Architect George Dumitru Creates a Clean-Lined Modern Home That Celebrates Its Surroundings



A textured white fireplace rises in the open living room, which is furnished with hide stools through Wisteria, sofas from Room & Board, armchairs from Mitchell Gold + Bob Williams and a massive grand piano. The ceiling fan is from Big Ass Fans.  A lot of people associate modern architecture with a box,” architect George Dumitru says from his Westport studio, where, on a Thursday afternoon in May, he is possibly the only person who hasn’t spent the morning watching the James Comey hearings. Instead, he’s looking at images of a Connecticut house he designed for a family with children who don’t live at home full-time anymore, but return home frequently enough that this non-box of a modern house needs to be designed with a full complement of inhabitants in mind. 

The primary organizing feature is the idea of a pinwheel: A central atrium anchors the house, while around it, four second-story bedrooms cantilever over the open first floor, creating a sense of visual centrifuge. As opposed to the often static boxiness that shows up in so much contemporary architecture, Dumitru is offering something different—a kinetic and vibrant iteration of the basics of modernism: clean shapes, clear lines, crisp materials. 

“This project started as a house,” Dumitru says. Seems like an obvious point to make about a work of residential architecture, but his explanation is, actually, philosophically intense. “We didn’t start with a living room or a bedroom or a kitchen,” he says. “We started with an architectural gesture.” 

 A central element was transparency, a move that was fundamentally iterated in the three-story glazed atrium that makes up the entryway. A gently geometric stair leads the eye (and the body) up from the carefully paved entry into the pinwheeling second story that holds volumes that the architect refers to as structural “cages.” 

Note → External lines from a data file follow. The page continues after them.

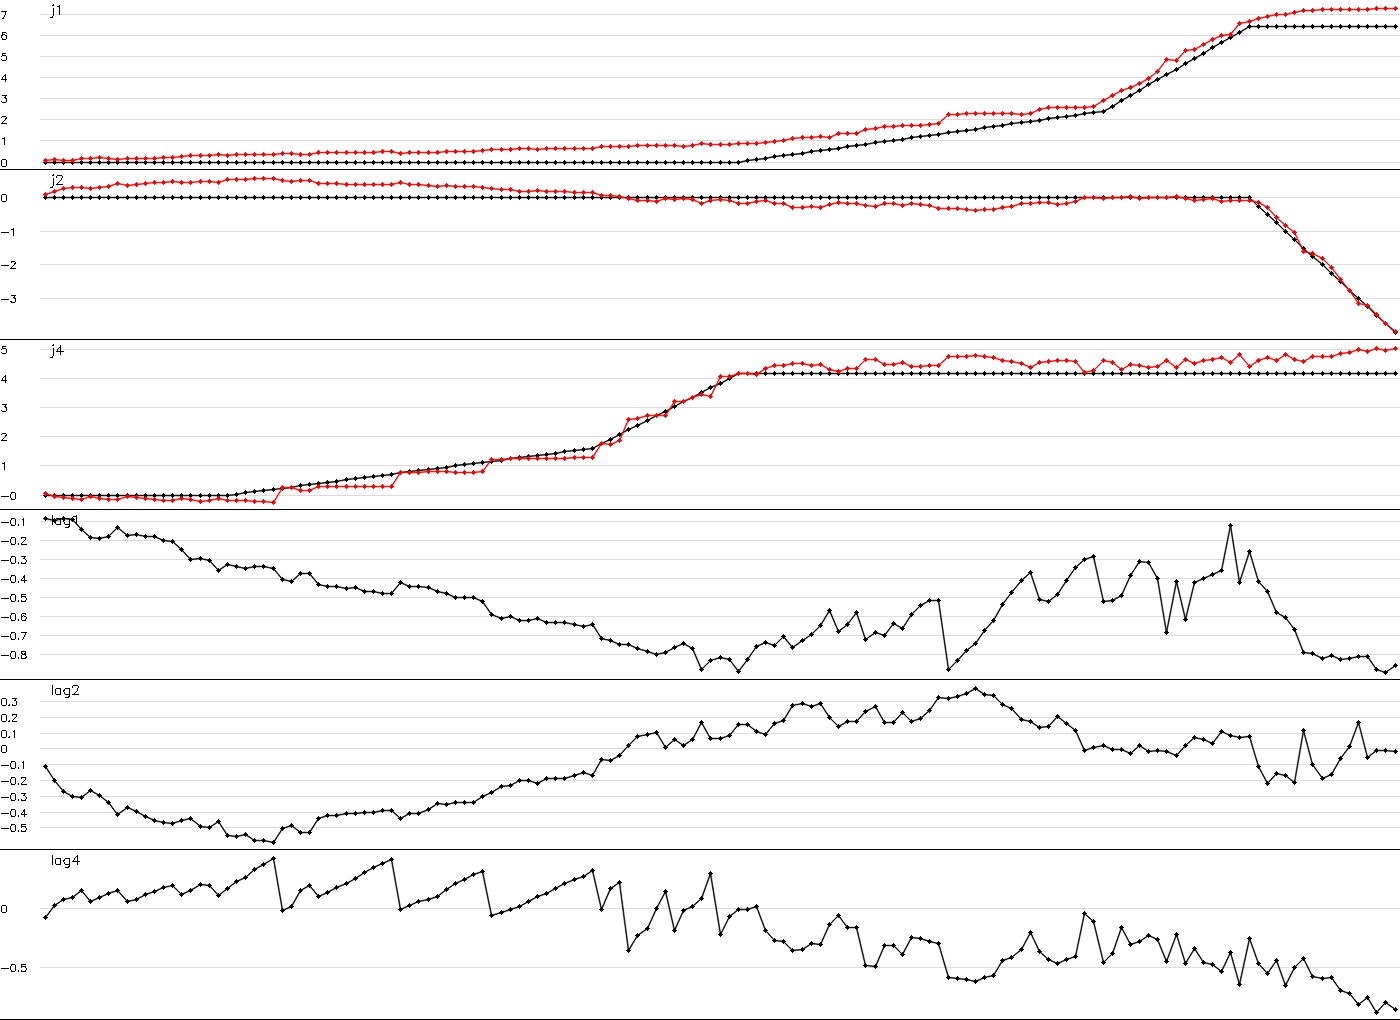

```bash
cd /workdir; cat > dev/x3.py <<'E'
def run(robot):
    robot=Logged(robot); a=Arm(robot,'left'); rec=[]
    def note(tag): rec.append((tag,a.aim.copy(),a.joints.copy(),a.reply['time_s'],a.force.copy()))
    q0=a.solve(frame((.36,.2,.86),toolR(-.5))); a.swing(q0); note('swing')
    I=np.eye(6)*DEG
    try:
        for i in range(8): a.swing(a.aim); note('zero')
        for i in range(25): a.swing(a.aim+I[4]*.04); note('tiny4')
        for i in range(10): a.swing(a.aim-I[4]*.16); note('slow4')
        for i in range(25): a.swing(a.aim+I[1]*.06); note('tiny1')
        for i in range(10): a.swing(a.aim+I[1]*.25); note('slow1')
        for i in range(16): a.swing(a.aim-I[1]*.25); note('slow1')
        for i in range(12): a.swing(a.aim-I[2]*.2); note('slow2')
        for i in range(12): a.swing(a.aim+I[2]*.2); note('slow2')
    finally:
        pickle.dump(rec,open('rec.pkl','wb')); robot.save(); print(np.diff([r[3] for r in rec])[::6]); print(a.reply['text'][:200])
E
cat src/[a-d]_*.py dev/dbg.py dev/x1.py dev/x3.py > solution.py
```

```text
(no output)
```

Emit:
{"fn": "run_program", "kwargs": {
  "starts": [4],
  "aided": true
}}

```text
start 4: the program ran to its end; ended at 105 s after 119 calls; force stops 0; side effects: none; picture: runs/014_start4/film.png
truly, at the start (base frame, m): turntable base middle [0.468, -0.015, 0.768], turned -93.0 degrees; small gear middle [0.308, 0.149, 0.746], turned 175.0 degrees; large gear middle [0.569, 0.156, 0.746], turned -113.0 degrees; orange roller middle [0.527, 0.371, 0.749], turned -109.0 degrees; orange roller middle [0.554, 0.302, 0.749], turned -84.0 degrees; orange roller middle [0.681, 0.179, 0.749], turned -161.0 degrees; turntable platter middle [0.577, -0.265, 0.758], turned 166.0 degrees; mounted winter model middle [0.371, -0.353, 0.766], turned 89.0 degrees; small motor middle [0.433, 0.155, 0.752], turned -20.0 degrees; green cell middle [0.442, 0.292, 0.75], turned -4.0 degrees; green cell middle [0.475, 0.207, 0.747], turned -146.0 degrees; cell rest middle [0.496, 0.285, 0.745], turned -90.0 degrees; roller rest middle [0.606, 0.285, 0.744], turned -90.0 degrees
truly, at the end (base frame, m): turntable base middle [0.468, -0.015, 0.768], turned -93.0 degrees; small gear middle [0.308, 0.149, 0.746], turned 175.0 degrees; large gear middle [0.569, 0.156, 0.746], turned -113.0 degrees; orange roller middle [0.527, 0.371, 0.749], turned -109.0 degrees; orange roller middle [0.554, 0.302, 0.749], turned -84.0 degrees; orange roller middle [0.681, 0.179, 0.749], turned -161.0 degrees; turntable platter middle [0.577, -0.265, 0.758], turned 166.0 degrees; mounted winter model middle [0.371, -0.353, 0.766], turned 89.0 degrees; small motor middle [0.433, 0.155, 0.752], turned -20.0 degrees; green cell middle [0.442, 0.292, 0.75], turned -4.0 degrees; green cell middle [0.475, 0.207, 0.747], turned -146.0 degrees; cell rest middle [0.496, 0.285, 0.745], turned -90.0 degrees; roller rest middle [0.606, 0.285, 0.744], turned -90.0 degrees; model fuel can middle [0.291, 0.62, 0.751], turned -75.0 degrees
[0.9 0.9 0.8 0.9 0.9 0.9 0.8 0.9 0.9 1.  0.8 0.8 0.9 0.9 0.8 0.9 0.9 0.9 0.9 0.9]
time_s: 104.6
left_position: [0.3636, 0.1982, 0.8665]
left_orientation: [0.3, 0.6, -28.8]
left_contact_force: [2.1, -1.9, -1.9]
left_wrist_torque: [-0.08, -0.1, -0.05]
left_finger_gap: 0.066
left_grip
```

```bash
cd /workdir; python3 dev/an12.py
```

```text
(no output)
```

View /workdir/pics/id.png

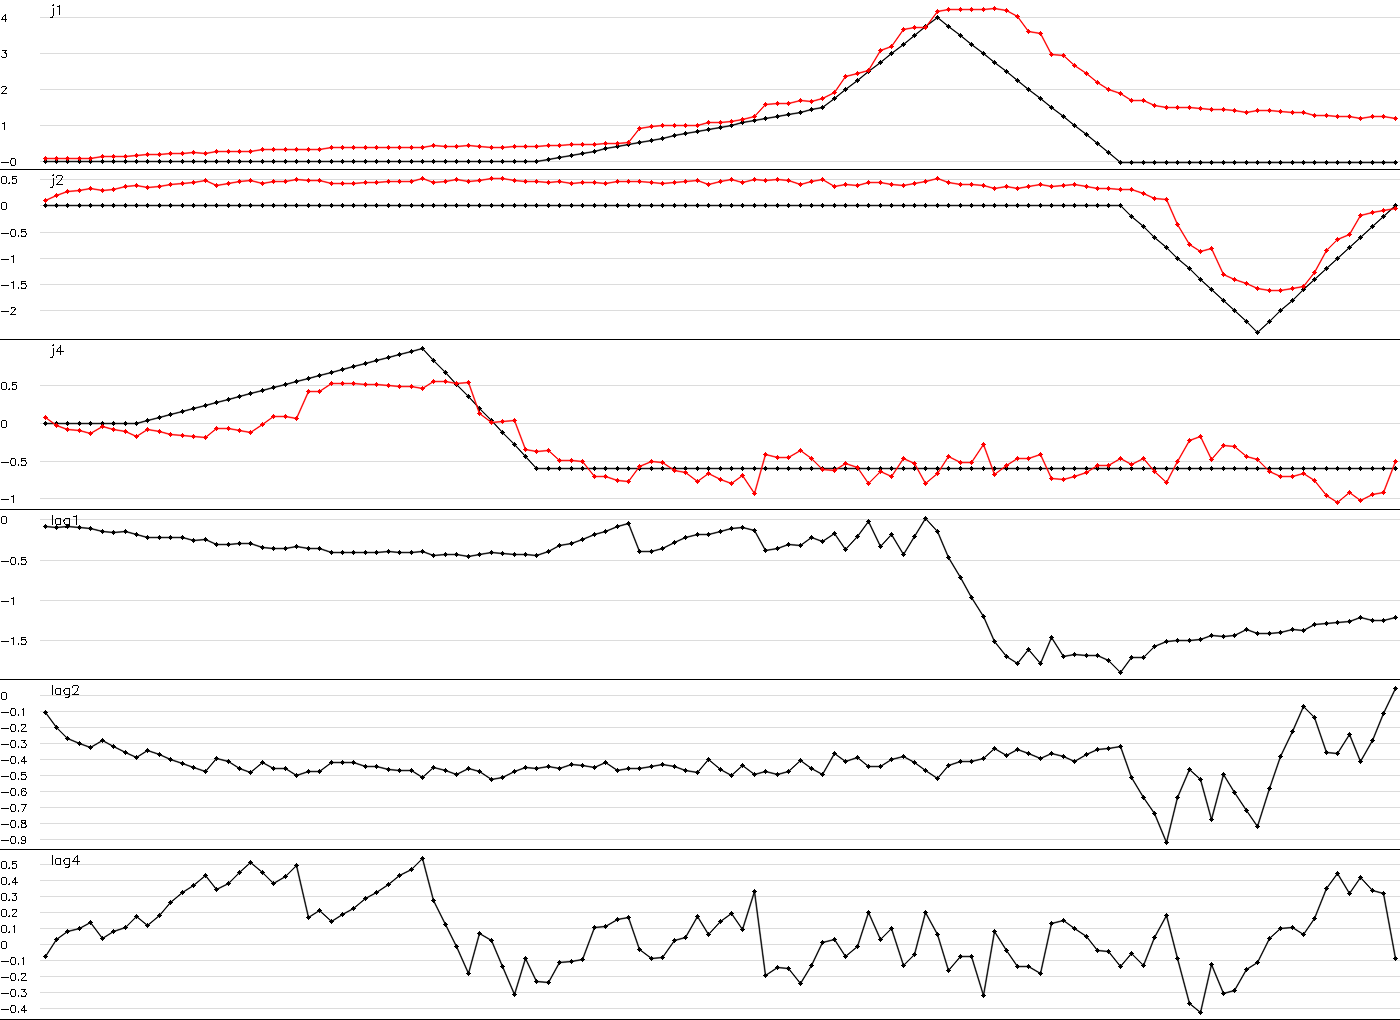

In the living room, a cantilevered catwalk connects the upper-level private spaces and adds a playful detail to the open first floor. “Since this was a modern house, we kept the floor as open as possible so you could theoretically and practically see one end of the house from the other,” Dumitru says. There are no walls between the kitchen, dining room and living room, he points out. There is one door, which closes off the library if the clients desire a moment of privacy. Other than that? “Transparency in all directions,” he says. 

The surrounding landscape is particular to this part of Connecticut: Dumitru speaks affectionately of the natural rock formations, the massive boulders that rest on the lawn, offering a visual counterpoint to the lushness of the surrounding trees. Dumitru wanted to highlight and celebrate the keen visual interest that can come by simply looking at what’s out there. “The idea was to have as little interference to your vista as possible,” he says. “Once you’re in, you’re out and vice versa.” Outside and inside connect even more thoroughly through careful landscape design by Eckerson Design Associates and interior design by Melanie Cohen of New York–based MJ Interiors. 

“We like to be explorative and inventive,” Dumitru says of how this project fits into his development as an architect. In other words: outside the box. 

A version of this article appeared in the July/August 2017 issue of CTC&G (Connecticut Cottages & Gardens) with the headline: Outside the Box.